September 2024 Elder Law Review: Are TOD Deeds DOA?

By Ronald Fatoullah and Stacey Meshnick

Transfer on Death deeds are not ‘dead on arrival’ and they do serve a purpose, but for most individuals, these deeds clearly are not the best way to transfer a home to the next generation.

As of July 19, 2024, New York State allows Transfer on Death (TOD) deeds. According to NY’s Real Property Law, owners (transferors) can sign a deed designating beneficiaries to inherit property on death without the need for probating a Last Will and Testament.

The law sets forth several requirements, including a form for the TOD deed. The deed must include the transferor and beneficiaries’ names and addresses, as well as the property description. In order to complete the deed, you must have two witnesses and a notary present. Further, in order to execute the deed, you must have the same capacity as is required to execute a Will, which is a higher form of capacity than that necessary to sign a contract or a trust. The law also enumerates ways to revoke the deed, either through a revocation document or the execution of a new TOD deed.

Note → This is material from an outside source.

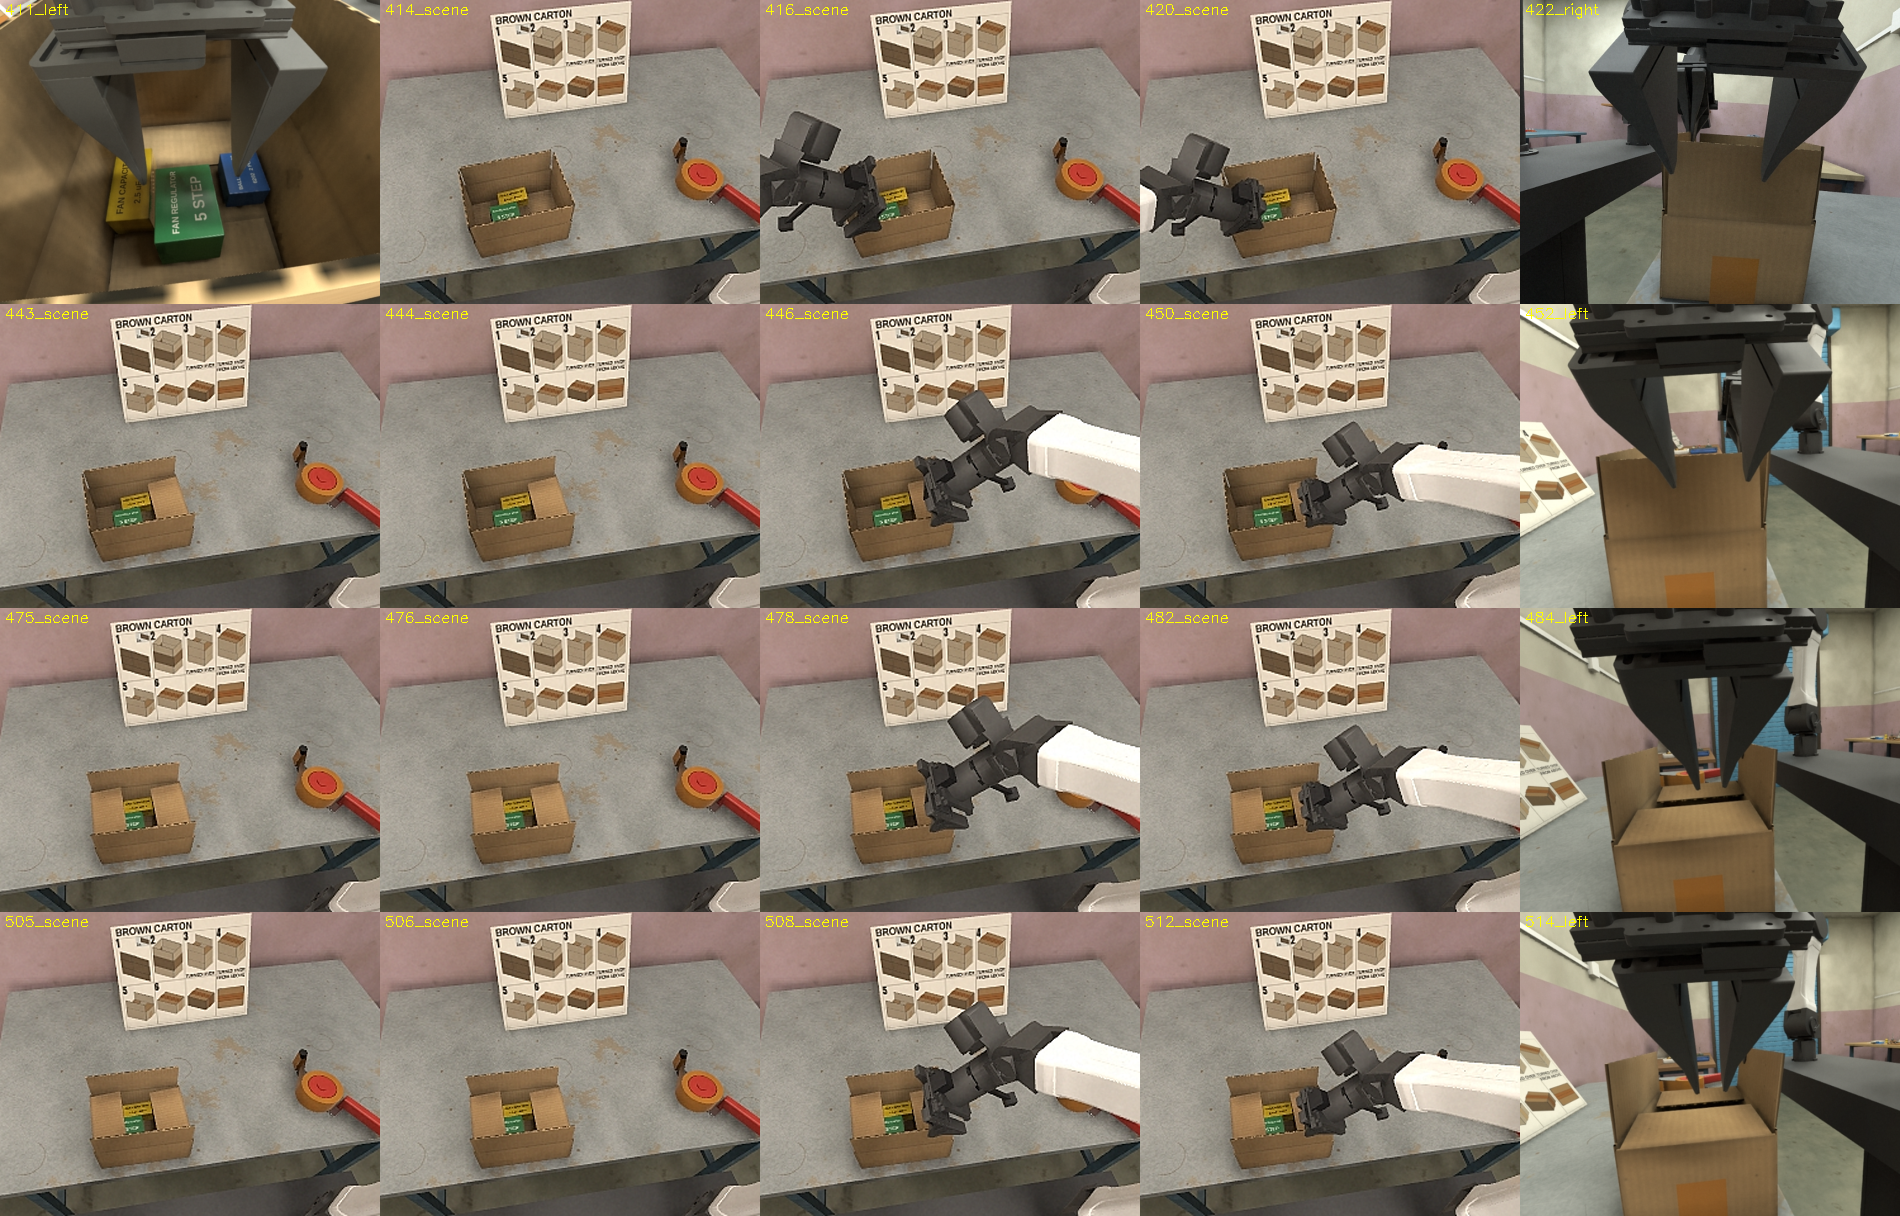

This TOD deed transfer is different from transferring property to a Revocable Trust. The TOD transfer does not take place until the transferor/owner dies. In addition, this deed can only grant equal percentage interests and tenancy in common (as opposed to joint tenancy with right of survivorship) interests. Therefore, for example, if one of the beneficiaries passes away, his/her interest lapses upon death. In other words, the deed will no longer control how that interest is distributed. This alone is a huge deficit of the TOD deed.

On the contrary, the Grantor of a revocable trust can leave property in whatever percentages and whatever interests he or she wishes. In other words, while a TOD deed can leave 50% to person A and 50% to person B as tenants in common, a Trust can name Person A as 50% beneficiary and Person B as 50% beneficiary, as joint tenants with rights of survivorship, so that if Person B dies, his/her 50% will be distributed automatically to Person A. A TOD deed severely limits viable transfer options of the transferor.

Another advantage of a revocable trust is that trust language can be specific about what is to happen to those residing in the home (whether they are beneficiaries or not) upon the death of the Grantor. Without such language, title companies may have issues with insuring a property that was transferred by a TOD Deed in which some beneficiaries are residing.

Further, most of our clients seek our advice for long-term care/Medicaid planning. The TOD deed will not provide Medicaid protection for the home that most seniors need. A Medicaid Asset Protection Trust (“MAPT”) remains the gold standard for transferring a primary residence to an individual’s beneficiaries while removing the home from the transferor’s name for Medicaid purposes. With a MAPT, tax benefits such as a basis step up are also preserved.

For these reasons, a Medicaid Asset Protection Trust or a revocable trust are much better ways to transfer your home. In addition, title companies have already raised several concerns about the use of TOD. While TOD deeds serve a purpose in certain circumstances, these deeds are limiting, are not flexible and will not provide the long-term care asset protection that most individuals need.

This blog posting is for informational and educational purposes only. It is general in nature and not person or circumstance specific. This blog posting is not intended nor should it be construed as rendering independent investment, legal or tax advice. It may but does not necessarily constitute attorney advertising.